Singur and Nandigram


Tehelka reports from Singur and Nandigram, on how the development debate is unfolding in Bengal.

Events in Bengal suggest that one cannot road-roll an economic boom in India. It is idle to get trapped into simple factory vs farm, industry vs agriculture debates. Economic ideas in this country have to be more agile than that. At the height of the Singur and Nandigram unrest, an editorial in The Telegraph said, “History does not offer the option of first obtaining consent then proceeding with industrialisation. Industrialisation must take place, therefore land must be obtained. How it is obtained — with consent or otherwise, is a subject of political management.”

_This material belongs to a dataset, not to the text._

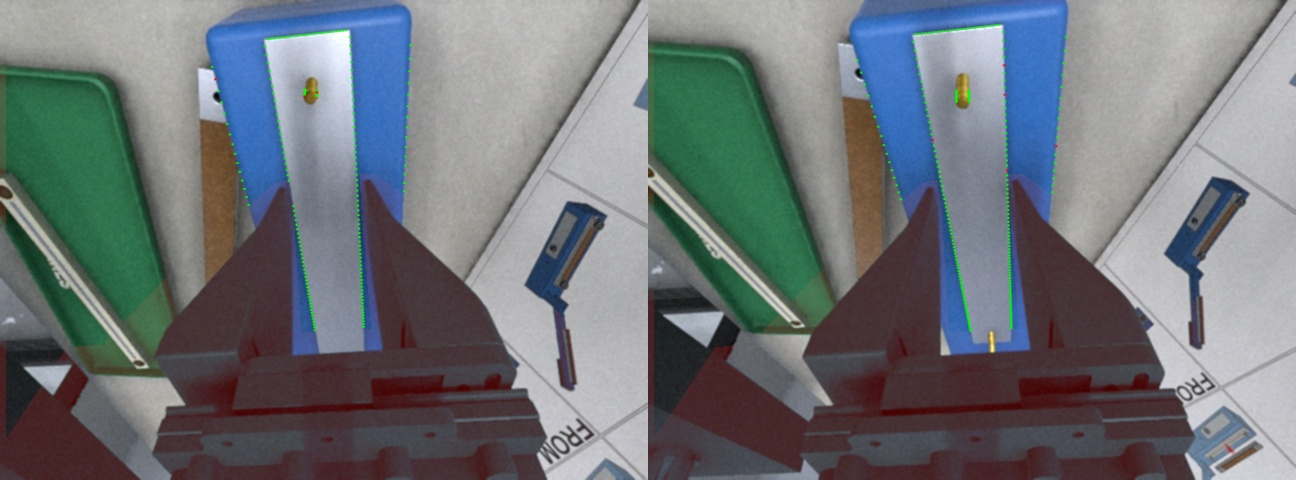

It is this kind of hard position that events in Bengal belie. “Development with a human face” cannot be an empty promise in India. Human faces have an uncomfortable way of asserting themselves. Two weeks after Nandigram erupted, around 150 activist groups from far flung corners of India gathered at Gandhi’s ashram in Sevagram, near Nagpur. They had come to share experiences. More significantly, they had come to merge causes. In other parts of India, groups much more militant than these are also making common cause. Their grievances are very similar: they demand democratic process. Consultation. Consent. Participation. And most of all, an effort for equitable growth.

That is the fundamental question the people of Nandigram and Singur have thrown up. Does development in India have to have only one face? Or can we find the courage of imagination to understand that wealth can have different natures?